This Topic is Archived
Lovedyoumore ( member #35593) posted at 7:48 PM on Thursday, January 9th, 2014
I gave him the print out and told him to count the text messages and add up the minutes. Maybe humbling but astounding at the same time. He needed to face the entirety of his A.
Me 50's
WH 50's
Married 30+ years
2 young adult children
OW single 20 years younger
Together trying to R
Freedom's just another word for nothin' left to lose
MindMonkey ( member #41679) posted at 8:11 PM on Thursday, January 9th, 2014
demos brings up a great point. SMS is going the way of the dinosaur.
My Ws first A in 2007 was all about SMS. She was stoopid because we didn't have an unlimted plan since we really only texted eachother and a few friends. After I got a phone bill that was three times more than normal, it was pretty obvious what was happening.
Now the second one...iPhone, words with friends, Facebook, iMessage. There wasn't a single SMS text on the phone bill with OM.
The number of messages isn't as surprising as the times. They routinely messaged until 4 am. Loser much?
BH, 35, CoD, Military...sober since 6/17/14
FWW, EA/PA (x2) different OM coworkers
Reconciling since 8/1/13
100% ready to file at next dealbreaker...don't test me.
Hurthalo (original poster member #41782) posted at 10:05 PM on Thursday, January 9th, 2014
Betrayed: I think you were spared reading them. My WW said some horrible shit about me to the OM about me and our marriage, the majority of which was fabricated to validate their own filthy affair. My WW even mentioned how she had thought about what taking his last name would be like (while dithering for 18 months to actually changing to her actual married name)...
Yeah I don't feel like a consolation prize at all.
Betrayed67 ( member #38134) posted at 10:24 PM on Thursday, January 9th, 2014
Hurthalo, 'gday mate. Just realized we are neighbors. I am from NZ.
Yes, I'd like to think I was spared the pain...not that the pain I went through would be any less.

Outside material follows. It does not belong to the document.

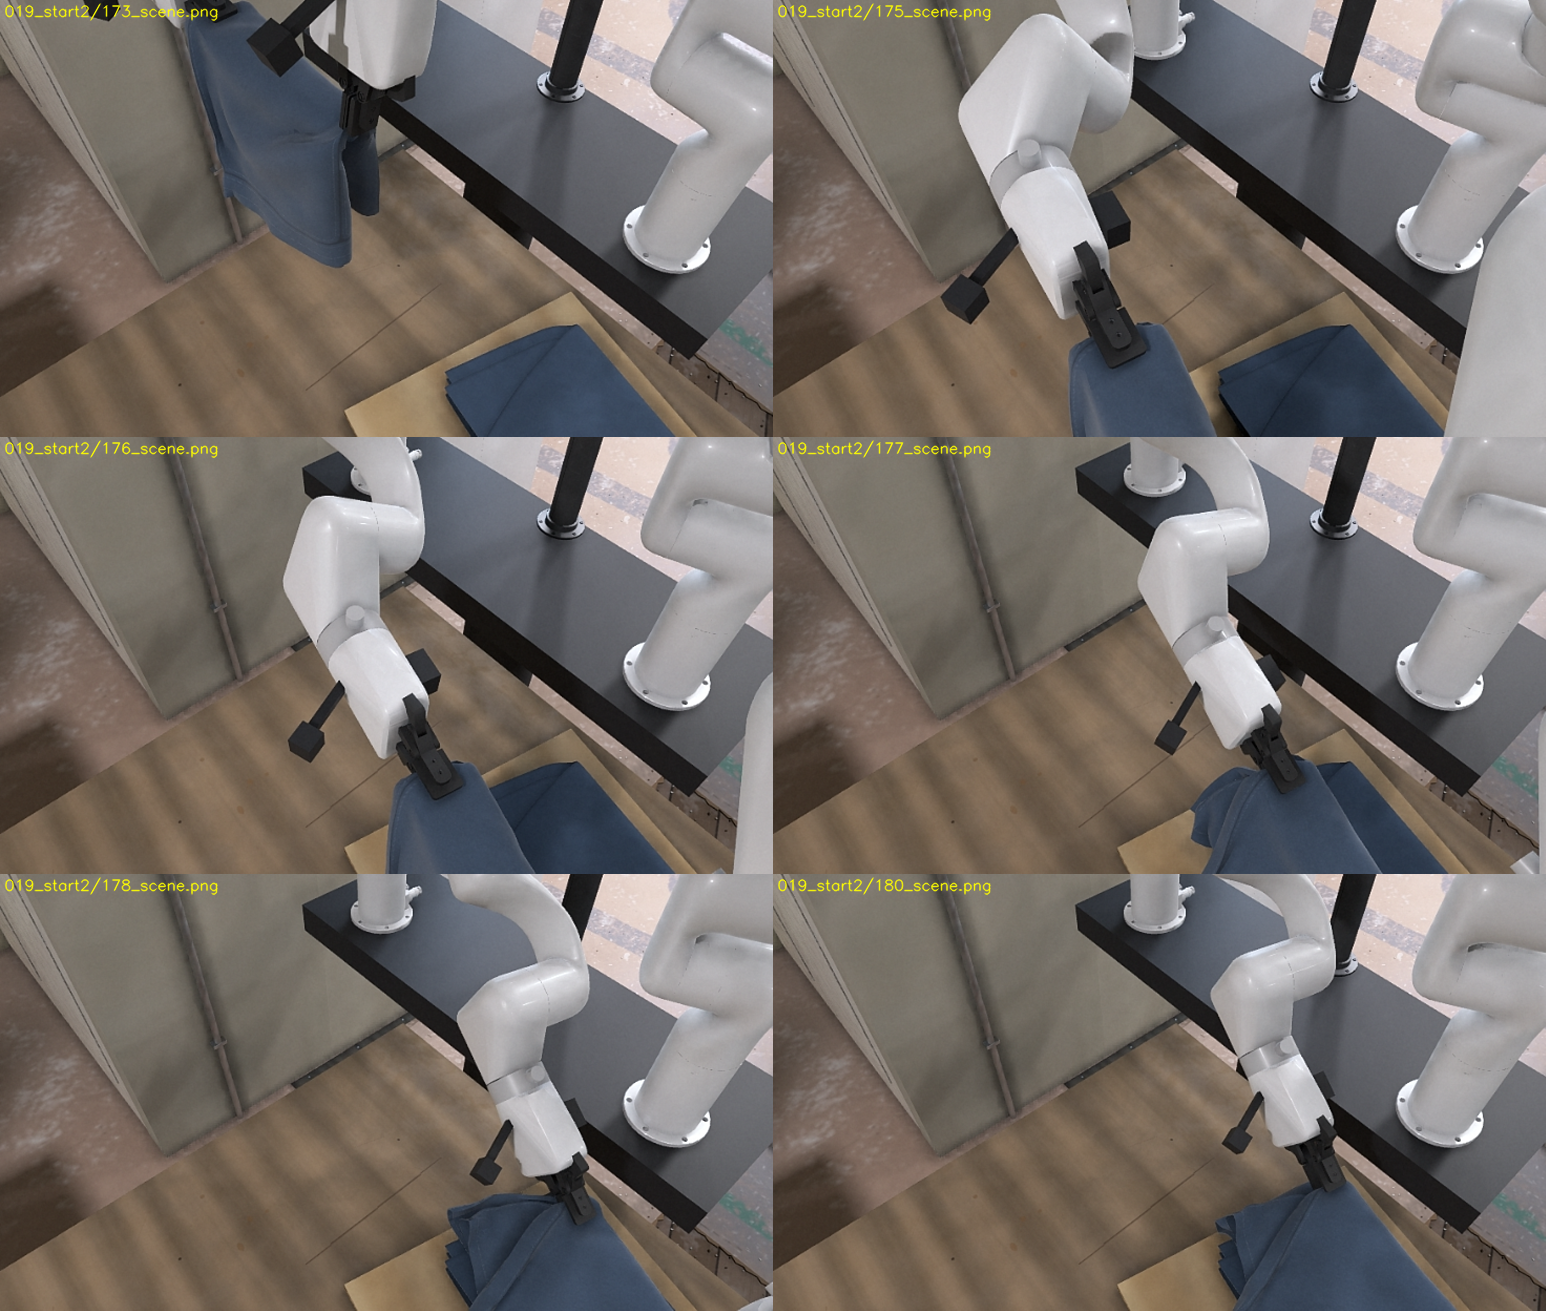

All the best to you. It is a hard road ahead for you. Until today, 4 days shy of my DDday anniversary, I still find it very hard to get my head around my WH's frame of find at the time of his infidelities. I still have times when I doubt his commitment even after pledging that he loves me and has always loved me, even during the course of his online cheating, and one time(according to him) extra marital sexual indiscretion.
[This message edited by Betrayed67 at 4:29 PM, January 9th (Thursday)]
Me-BW 46 yo;Him - WH 53 yo
Married 13years
One daughter together 9yo, 2 stepchildren(His from previous marriage)
Various DDdays (see my profile)
ONS and multiple "friendships" with women in various online dating sites
trojan007 ( member #36960) posted at 10:28 PM on Thursday, January 9th, 2014
Wow buddy, I don't know if I could handle being with her after what you just posted. Just knowing her being intimate with him is horrible. But to add insult to injury wanting to take the other man's name. Rewriting your marital history. And talking bad about you. I don't know how you can try to reconcile. The mind movies of them having sex and then right after that, I would be thinking about what she said in her e-mails to the OM. "Dealbreaker"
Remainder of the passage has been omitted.